Estes pontos dizem respeito sobretudo aos emigrantes que vivem em países onde não há Consulado ou Embaixada cabo-verdiano/a e onde a Embaixada portuguesa recusa peremptoriamente em reconhecer assinaturas de documentos não endereçados pelos portugueses ou a Portugal.
A multa ou o castigo que o emigrante tem, caso não entregar os documentos, é não receber juros, pagar mais impostos e outras coisas, e nota-se nas extracções feitas pelo BCA que, em vez de o dinheiro render, verifica-se pequenas transacções negativas pelas despesas de correspondência e gerência, em prejuízo do cliente.
Pergunto agora, por que os meus documentos ainda não chegaram à sede do BCA? Se chegaram a um dos sucursais: não existe uma comunicação entre as agencias do BCA de Cabo Verde? Ou não existe um banco de dados de todos os clientes que facilita a comunicação entre a sede do BCA e as suas agências espalhadas pelas ilhas? Como é que um consulado de Cabo Verde, situado a centenas de milhas do país da residência de certos emigrantes, por exemplo, no meu caso, pode confirmar a minha residência se o próprio banco não o faz? Não seria suficiente uma certidão de residência outorgada pelo país anfitrião para provar se sou emigrante ou não?
A burocracia cabo-verdiana reflecte ainda a portuguesa, movendo-se sobre rodas enferrujadas pelo passado ditatorial e imperialista fascista. Numa época em que a cibernética nos ajuda a ver o homem a mover-se a cada instante no outro lado do hemisfério, a burocracia morosa e pesada assombra o nosso espírito de colaboração e aniquila a nossa motivação para contribuir para um Cabo Verde melhor e justo.

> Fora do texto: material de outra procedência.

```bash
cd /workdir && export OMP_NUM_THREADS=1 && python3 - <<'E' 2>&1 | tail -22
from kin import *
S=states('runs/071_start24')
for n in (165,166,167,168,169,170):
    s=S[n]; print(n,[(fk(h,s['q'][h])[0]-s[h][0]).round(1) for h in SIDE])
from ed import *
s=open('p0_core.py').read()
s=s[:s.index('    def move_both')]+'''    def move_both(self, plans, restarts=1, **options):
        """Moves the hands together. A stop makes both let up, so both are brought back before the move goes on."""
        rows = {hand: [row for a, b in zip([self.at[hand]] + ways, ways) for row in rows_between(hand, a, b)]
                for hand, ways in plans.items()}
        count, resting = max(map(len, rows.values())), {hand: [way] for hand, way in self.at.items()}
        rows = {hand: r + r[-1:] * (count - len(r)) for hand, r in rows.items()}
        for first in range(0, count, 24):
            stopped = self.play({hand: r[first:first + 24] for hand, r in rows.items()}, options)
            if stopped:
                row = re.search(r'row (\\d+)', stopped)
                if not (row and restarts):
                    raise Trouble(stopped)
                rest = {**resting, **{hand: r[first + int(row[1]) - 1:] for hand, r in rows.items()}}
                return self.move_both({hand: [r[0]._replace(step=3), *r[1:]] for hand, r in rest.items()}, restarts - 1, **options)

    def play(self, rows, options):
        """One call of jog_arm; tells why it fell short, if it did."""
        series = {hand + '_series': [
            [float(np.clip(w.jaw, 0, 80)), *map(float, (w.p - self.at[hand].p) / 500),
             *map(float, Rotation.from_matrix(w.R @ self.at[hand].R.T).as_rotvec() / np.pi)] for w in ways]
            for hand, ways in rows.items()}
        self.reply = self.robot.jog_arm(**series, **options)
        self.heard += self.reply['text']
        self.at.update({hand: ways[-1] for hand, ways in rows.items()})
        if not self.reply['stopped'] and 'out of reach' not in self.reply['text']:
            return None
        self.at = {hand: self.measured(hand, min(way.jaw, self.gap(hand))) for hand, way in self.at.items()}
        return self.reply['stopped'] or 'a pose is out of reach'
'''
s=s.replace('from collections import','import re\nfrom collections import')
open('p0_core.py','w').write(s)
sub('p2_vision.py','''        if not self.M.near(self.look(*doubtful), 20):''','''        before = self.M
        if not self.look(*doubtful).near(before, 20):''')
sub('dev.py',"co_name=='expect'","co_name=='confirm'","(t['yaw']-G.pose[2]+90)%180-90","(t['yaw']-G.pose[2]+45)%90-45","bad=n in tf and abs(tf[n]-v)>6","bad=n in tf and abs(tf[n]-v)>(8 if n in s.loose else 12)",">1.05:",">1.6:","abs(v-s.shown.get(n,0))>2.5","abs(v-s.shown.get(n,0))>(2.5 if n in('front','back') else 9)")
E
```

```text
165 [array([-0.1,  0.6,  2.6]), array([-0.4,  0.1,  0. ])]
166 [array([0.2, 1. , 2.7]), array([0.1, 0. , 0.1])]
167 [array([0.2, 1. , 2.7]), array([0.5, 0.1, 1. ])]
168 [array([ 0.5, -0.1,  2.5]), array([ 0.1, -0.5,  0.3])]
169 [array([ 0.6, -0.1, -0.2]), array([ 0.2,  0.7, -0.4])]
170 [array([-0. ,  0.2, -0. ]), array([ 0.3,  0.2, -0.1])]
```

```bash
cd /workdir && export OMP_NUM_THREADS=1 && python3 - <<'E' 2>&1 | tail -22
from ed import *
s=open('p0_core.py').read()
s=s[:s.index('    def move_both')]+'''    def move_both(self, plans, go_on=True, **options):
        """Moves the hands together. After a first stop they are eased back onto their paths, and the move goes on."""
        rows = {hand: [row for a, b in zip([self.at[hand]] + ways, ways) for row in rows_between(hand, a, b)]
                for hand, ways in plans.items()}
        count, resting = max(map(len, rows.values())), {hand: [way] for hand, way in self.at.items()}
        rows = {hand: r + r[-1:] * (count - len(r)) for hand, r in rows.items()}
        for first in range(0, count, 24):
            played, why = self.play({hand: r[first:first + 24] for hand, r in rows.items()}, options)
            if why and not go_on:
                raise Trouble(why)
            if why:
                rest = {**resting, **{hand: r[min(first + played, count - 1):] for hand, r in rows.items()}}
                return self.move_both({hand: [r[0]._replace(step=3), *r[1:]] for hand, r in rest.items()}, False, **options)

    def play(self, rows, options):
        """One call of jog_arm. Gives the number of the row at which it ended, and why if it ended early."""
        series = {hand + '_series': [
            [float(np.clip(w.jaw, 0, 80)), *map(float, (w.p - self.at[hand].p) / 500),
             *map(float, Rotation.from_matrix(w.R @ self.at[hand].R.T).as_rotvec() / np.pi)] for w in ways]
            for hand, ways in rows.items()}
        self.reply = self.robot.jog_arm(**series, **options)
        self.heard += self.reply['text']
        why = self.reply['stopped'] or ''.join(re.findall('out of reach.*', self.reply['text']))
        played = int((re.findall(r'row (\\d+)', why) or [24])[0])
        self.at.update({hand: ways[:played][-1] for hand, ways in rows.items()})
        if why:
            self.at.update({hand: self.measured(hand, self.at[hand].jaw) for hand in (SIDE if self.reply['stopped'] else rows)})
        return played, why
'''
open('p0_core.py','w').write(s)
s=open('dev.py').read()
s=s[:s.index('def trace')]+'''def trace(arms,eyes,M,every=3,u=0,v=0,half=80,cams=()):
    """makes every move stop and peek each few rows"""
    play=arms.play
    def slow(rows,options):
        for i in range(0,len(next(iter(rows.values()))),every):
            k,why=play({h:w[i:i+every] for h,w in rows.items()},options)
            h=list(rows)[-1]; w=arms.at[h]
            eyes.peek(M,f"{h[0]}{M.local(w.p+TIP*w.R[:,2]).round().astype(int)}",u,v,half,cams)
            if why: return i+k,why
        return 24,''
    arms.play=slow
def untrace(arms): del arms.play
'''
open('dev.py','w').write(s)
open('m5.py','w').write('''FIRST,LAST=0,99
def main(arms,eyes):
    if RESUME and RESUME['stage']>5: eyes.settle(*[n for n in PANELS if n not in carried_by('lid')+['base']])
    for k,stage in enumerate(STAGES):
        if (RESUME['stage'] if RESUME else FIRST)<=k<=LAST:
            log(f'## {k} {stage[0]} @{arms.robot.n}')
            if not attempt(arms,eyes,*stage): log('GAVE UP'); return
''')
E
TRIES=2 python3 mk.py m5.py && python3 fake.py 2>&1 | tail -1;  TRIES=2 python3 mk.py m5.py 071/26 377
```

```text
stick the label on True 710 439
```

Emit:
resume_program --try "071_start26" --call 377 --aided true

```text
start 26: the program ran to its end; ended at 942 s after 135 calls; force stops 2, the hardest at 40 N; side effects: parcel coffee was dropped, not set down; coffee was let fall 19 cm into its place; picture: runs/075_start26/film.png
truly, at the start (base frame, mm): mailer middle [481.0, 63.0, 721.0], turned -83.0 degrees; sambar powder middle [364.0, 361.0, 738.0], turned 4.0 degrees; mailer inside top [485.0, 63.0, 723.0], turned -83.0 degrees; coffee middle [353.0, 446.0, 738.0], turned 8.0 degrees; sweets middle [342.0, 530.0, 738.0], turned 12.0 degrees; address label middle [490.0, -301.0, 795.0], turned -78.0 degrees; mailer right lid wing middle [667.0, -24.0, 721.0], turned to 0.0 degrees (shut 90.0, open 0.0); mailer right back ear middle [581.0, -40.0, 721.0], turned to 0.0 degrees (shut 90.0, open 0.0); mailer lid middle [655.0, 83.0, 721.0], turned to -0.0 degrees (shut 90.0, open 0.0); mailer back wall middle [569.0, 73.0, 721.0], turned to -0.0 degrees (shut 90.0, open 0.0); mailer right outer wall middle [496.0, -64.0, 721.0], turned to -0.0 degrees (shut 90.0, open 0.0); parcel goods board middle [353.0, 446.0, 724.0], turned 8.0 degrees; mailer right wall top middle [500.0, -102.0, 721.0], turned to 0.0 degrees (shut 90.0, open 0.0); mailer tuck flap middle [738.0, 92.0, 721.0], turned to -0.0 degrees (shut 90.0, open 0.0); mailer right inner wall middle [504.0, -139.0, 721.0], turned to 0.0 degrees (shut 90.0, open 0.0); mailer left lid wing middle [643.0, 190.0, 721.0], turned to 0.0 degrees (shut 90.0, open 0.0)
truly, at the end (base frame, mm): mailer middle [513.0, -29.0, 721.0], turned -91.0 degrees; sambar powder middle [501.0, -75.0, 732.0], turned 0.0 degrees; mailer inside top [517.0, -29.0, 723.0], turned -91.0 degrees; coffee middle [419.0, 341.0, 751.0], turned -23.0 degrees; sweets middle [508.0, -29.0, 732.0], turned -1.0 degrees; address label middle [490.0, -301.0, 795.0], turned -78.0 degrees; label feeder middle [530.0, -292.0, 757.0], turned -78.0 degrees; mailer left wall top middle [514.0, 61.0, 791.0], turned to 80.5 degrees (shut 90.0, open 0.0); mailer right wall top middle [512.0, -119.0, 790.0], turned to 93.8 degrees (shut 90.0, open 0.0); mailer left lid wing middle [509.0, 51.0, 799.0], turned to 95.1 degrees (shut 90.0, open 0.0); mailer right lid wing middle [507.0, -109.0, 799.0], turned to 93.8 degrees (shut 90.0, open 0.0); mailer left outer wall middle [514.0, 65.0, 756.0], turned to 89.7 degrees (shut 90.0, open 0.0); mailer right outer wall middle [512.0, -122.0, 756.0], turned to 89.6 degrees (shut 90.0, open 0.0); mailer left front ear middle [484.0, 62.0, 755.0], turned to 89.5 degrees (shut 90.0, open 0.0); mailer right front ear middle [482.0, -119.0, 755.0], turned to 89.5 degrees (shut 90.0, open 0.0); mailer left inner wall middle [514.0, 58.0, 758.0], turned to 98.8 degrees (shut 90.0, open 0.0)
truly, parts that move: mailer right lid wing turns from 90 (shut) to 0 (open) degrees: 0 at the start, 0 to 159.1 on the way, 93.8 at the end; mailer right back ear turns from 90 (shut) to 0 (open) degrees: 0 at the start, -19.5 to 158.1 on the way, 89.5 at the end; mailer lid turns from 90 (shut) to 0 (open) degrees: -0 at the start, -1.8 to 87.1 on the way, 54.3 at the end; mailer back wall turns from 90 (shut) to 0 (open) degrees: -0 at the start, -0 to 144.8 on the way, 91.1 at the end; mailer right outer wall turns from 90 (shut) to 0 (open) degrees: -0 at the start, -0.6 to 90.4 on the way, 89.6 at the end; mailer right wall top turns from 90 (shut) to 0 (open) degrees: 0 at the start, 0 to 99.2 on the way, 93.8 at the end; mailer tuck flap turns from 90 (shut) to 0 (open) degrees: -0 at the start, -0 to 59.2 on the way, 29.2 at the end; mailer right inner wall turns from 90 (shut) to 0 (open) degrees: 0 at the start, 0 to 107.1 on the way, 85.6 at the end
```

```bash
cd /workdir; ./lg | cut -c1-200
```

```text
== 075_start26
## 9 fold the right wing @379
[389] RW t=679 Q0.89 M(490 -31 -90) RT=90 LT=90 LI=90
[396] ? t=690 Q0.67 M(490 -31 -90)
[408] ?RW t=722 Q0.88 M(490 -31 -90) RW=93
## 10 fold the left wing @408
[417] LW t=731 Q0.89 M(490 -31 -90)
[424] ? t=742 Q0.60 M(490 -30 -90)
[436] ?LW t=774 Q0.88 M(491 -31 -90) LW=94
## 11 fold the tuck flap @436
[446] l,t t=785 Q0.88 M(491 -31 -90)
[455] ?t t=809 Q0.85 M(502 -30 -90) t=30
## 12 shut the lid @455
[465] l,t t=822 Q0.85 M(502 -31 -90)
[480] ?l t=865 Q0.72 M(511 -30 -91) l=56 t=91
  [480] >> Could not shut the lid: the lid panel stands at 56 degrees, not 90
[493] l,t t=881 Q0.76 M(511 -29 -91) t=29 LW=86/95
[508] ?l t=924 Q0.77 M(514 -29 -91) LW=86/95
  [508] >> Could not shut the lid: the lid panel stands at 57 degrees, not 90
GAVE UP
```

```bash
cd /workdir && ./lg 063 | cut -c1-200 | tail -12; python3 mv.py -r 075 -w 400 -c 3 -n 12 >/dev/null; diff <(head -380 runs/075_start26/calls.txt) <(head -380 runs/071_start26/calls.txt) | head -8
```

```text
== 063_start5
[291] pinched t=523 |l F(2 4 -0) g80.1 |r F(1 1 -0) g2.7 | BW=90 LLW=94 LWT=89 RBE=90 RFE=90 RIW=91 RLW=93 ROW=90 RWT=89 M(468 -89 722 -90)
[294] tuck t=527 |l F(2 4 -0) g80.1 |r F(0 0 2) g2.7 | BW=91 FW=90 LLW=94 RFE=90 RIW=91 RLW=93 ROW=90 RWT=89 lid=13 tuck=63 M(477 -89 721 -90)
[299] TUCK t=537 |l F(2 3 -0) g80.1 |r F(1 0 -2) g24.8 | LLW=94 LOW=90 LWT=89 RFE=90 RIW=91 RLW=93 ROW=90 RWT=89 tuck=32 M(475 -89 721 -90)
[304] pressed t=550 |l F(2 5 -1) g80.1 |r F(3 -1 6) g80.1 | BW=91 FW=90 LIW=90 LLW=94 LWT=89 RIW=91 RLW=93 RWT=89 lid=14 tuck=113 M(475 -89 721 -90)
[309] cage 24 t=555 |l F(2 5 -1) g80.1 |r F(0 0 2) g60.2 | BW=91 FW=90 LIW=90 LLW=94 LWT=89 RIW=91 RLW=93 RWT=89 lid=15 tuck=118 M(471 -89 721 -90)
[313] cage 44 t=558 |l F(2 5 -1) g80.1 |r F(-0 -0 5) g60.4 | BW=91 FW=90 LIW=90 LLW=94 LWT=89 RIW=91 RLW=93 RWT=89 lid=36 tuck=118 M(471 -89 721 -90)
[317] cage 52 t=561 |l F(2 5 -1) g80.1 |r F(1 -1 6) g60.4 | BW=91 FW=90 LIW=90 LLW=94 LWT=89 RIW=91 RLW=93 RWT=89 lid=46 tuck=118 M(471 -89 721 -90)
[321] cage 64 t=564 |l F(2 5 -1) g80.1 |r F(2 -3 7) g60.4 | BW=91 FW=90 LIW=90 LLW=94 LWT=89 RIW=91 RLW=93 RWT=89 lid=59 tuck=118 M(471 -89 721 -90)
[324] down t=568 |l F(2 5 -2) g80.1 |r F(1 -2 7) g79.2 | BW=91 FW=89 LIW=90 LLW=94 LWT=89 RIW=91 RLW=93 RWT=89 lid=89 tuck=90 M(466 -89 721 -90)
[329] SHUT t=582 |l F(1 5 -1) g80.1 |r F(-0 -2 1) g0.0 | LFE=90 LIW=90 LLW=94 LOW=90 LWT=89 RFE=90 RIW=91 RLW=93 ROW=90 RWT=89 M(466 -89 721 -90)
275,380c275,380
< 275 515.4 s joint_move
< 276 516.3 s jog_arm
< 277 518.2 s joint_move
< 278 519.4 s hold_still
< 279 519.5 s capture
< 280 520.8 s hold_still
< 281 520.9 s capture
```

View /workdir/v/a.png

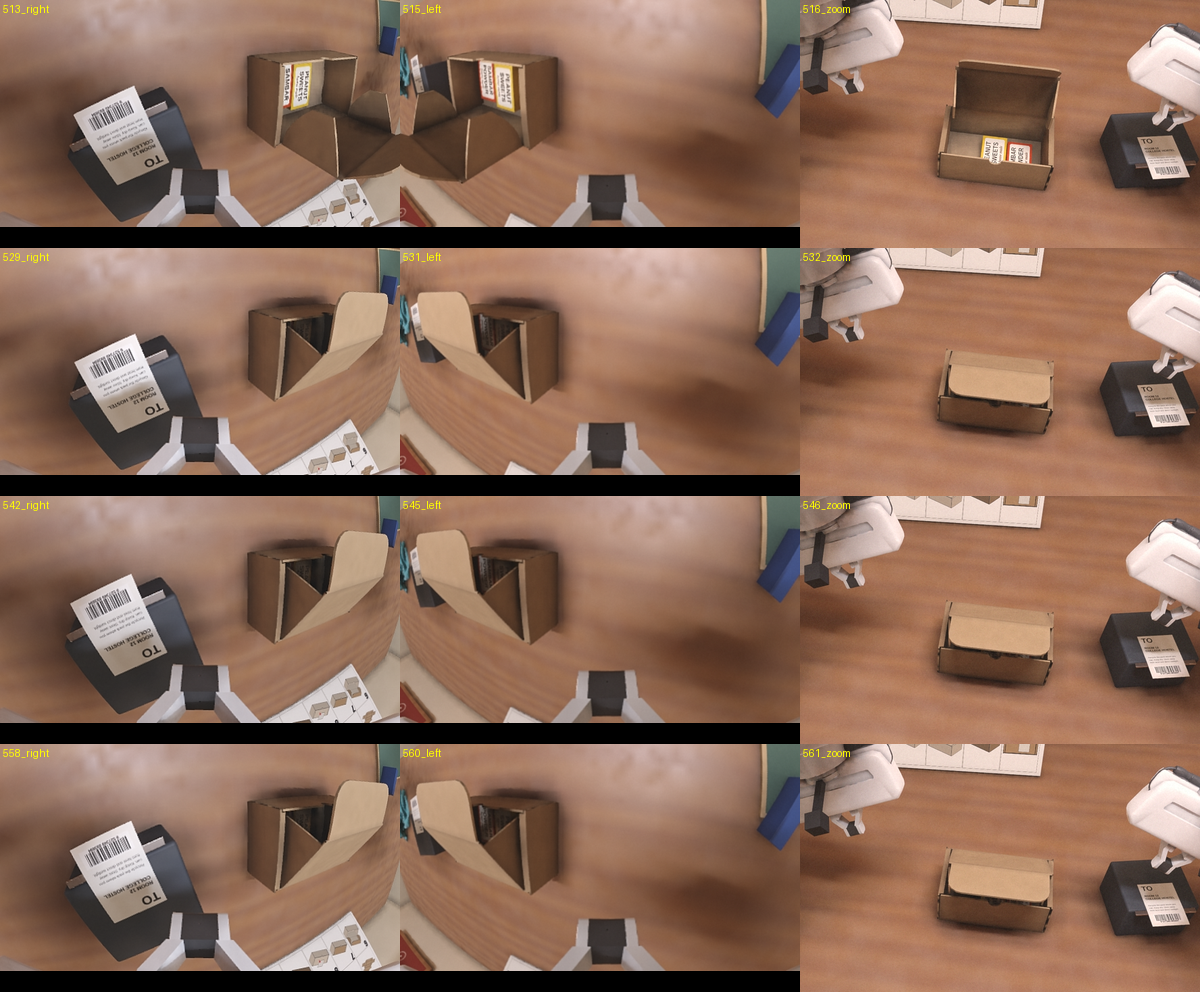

Em vez desta burocracia, os bancos de Cabo Verde, deviam estar a propor medidas necessárias e melhores condições para incentivar o depósito das nossas poupanças no país, não importa se elas chegam do estrangeiro ou de um emigrante que voltou definitivamente a terra, deixando assim para trás o cancro da burocracia portuguesa, que só nos afronta e nos desnorteia, e nos põe o entrave de pensar com as nossas próprias cabeças sobre como inventar coisas novas para o bem de todos os cabo-verdianos, quer os de dentro, quer os de fora. Não devemos criar dificuldades para os nossos bancos, nem seus clientes, e nem para a economia da Nação.